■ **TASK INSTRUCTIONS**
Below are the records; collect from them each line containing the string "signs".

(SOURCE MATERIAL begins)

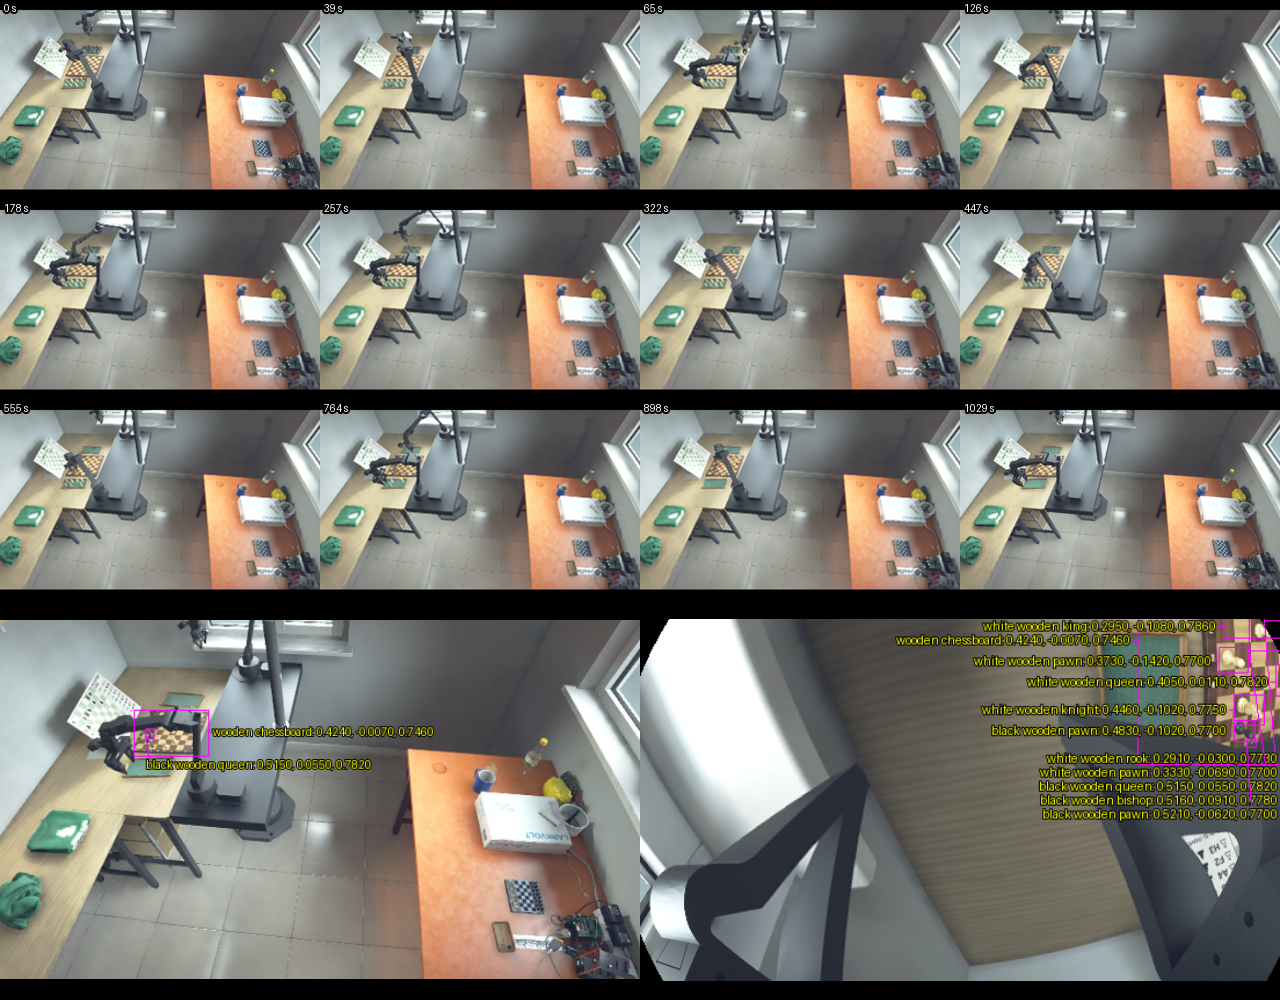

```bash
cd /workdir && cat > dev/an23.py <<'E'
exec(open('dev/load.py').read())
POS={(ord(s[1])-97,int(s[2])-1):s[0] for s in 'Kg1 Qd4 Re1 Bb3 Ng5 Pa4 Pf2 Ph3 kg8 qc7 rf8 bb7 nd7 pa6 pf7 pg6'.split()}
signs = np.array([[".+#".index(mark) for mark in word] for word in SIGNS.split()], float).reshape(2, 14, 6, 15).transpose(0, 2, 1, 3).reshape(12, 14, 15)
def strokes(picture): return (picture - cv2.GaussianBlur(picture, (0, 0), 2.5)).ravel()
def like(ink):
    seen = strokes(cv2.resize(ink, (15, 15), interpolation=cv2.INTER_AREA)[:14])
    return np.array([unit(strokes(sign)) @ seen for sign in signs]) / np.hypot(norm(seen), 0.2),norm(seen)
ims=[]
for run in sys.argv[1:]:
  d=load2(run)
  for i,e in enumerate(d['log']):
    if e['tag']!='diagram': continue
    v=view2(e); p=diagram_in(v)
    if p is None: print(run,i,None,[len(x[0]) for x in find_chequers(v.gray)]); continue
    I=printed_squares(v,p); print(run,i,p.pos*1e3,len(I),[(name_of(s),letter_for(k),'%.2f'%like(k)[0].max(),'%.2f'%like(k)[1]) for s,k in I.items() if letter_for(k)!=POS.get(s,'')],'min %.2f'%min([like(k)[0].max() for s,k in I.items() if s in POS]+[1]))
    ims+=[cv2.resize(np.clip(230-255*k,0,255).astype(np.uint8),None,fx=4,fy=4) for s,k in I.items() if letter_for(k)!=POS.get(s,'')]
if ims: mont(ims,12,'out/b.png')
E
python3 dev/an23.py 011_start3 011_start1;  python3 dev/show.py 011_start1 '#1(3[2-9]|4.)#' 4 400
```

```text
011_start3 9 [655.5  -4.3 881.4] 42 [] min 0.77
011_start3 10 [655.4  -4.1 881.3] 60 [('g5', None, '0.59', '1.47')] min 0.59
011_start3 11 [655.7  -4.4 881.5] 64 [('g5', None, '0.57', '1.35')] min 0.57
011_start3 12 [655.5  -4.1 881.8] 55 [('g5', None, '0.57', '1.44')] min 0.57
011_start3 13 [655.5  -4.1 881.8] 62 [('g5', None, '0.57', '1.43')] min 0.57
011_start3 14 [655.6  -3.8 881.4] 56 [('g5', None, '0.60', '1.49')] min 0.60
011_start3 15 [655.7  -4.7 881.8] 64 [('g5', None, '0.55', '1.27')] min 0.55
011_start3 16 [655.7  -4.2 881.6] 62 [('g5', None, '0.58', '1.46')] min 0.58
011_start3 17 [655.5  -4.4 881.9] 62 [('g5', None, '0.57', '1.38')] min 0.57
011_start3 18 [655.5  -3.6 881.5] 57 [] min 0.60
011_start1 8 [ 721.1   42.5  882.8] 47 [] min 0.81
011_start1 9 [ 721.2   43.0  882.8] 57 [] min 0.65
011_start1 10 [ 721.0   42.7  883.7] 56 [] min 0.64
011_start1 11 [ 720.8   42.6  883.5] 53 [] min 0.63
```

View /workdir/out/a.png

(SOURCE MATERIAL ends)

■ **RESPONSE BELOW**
signs = np.array([[".+#".index(mark) for mark in word] for word in SIGNS.split()], float).reshape(2, 14, 6, 15).transpose(0, 2, 1, 3).reshape(12, 14, 15)
    return np.array([unit(strokes(sign)) @ seen for sign in signs]) / np.hypot(norm(seen), 0.2),norm(seen)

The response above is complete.